There's more stuff in the docs (https://github.com/Legend-of-iPhoenix/Village/tree/master/docs).

Link to interpreter (https://legend-of-iphoenix.github.io/Village/)

The console messages (when debug mode is on) will help explain the examples and should help you.

Enjoy!
Title: Re: Village
Post by: _iPhoenix_ on March 17, 2019, 11:34:36 pm
Well I've forgotten to post updates here and the language has completely changed so yay. Most recent update post.


I'm thinking of picking up this project again. I finally wrote documentation for Ask (https://github.com/Legend-of-iPhoenix/Village/blob/master/docs/commands.md#ask). I'm trying to keep the documentation understandable for someone with only a marginal programming ability (i.e. may have touched a C-based programming language or similar in the past or just started.)

I'm looking for feedback on this documentation (suggestions via post, ping, or PR are welcome!)

I'm also looking for clean (as clean as you can get with this language >.>) demo programs.

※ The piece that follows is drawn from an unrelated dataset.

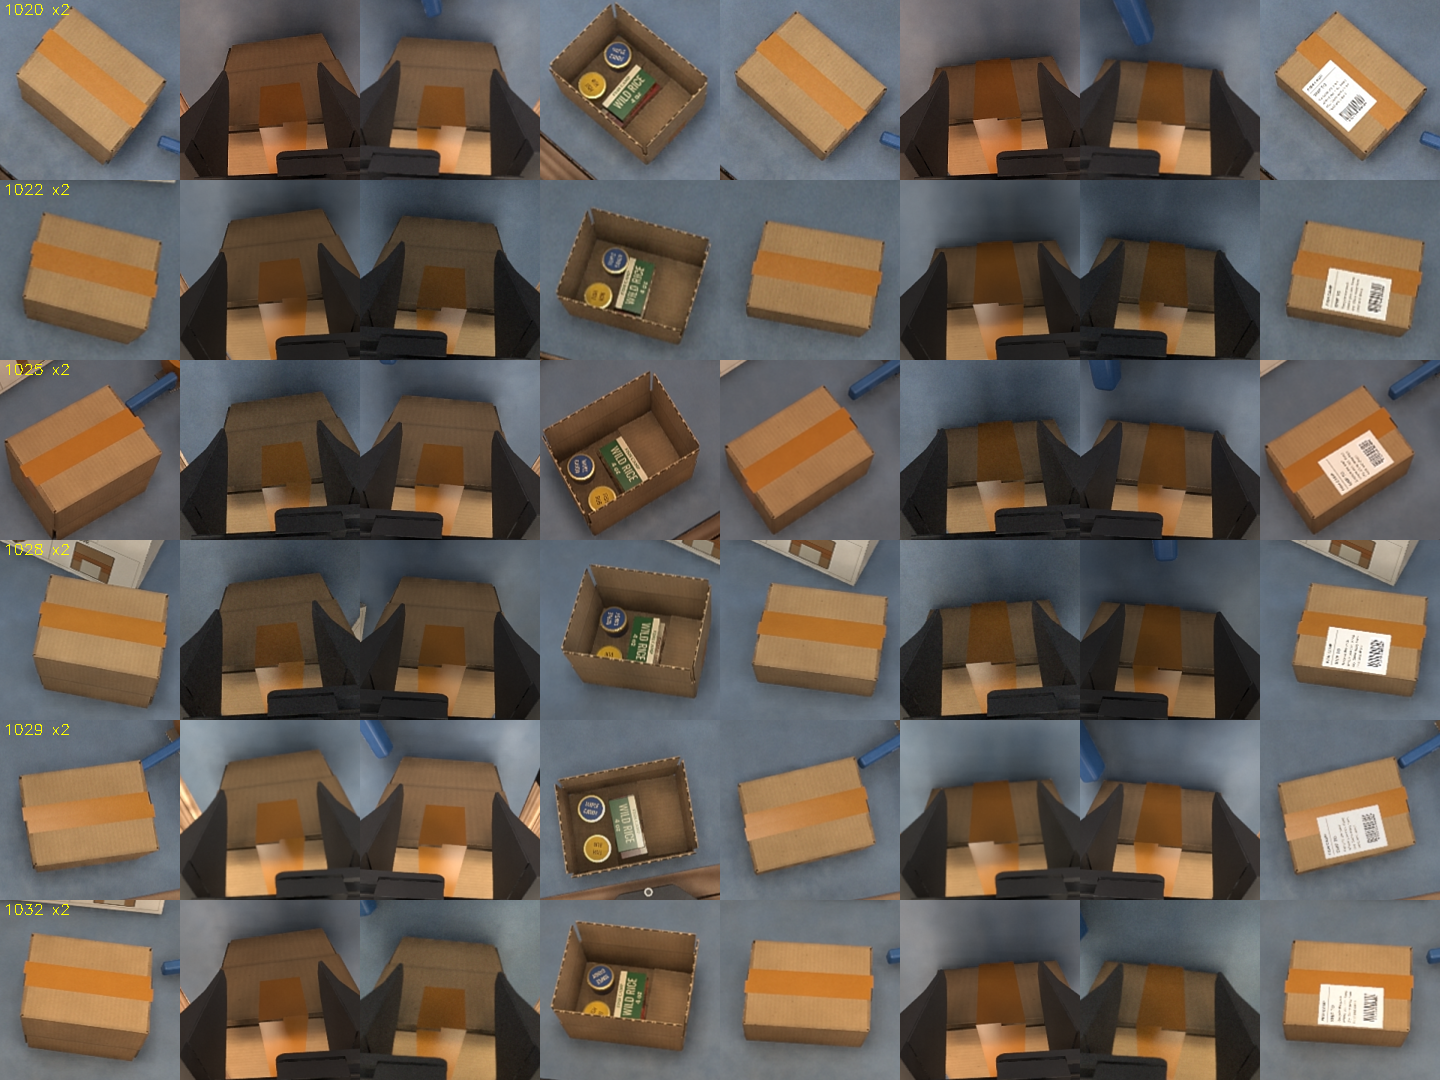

You can easily relocate your input (In lieu of input commands, I'm using the "modify this program with input values" technique) to the top of the program using Skip commands. I created a trivial multiplication program here. It's a model Village program, about as clean as it gets. I'm playing with the idea of named labels at some point, so that users viewing without line numbers don't have to count. You can just load it into the interpreter (https://legend-of-iphoenix.github.io/Village/) though.

Skip to line 22.
Note: ==========
Note: Trivial multiplication program
Note: Results: A*B -> output
Note: Author: _iPhoenix_
Note: ==========

Note: Inputs:
Note: =======

Note: MODIFY THIS LINE FOR A
Tell Ada to mine 16 stone.

Note: MODIFY THIS LINE FOR B
Tell Alan to mine 16 stone.

Note: =======

Tell Ken to write the text "waiting..." on his scroll.
Skip to line 40.

Note: Init:
Note: =====

Call for the villager named Ada.
Teach Ada how to mine stone.

Call for the villager named Alan.
Teach Alan how to mine stone.

Call for the villager named Ken.
Teach Ken how to mine stone.

Call for the villager named John.
Teach John how to mine stone.

Skip to line 9.

Note: Main program:
Note: =============

Tell Ken to mine 1 stone.
Tell Ada to double her stone.

Tell Alan to write the text "waiting..." on his scroll.
Tell Alan to write the text "waiting..." on his scroll.

Tell Alan to clear his scroll.

Tell Ada to give John half of her stone.

Ask Ken if he has less stone than Alan.
- If he does:
  + Skip to line 40.

Note: Output:
Note: =======
Tell John to write the amount of stone he has on his scroll.
Tell John to post his scroll to the Community Message Board.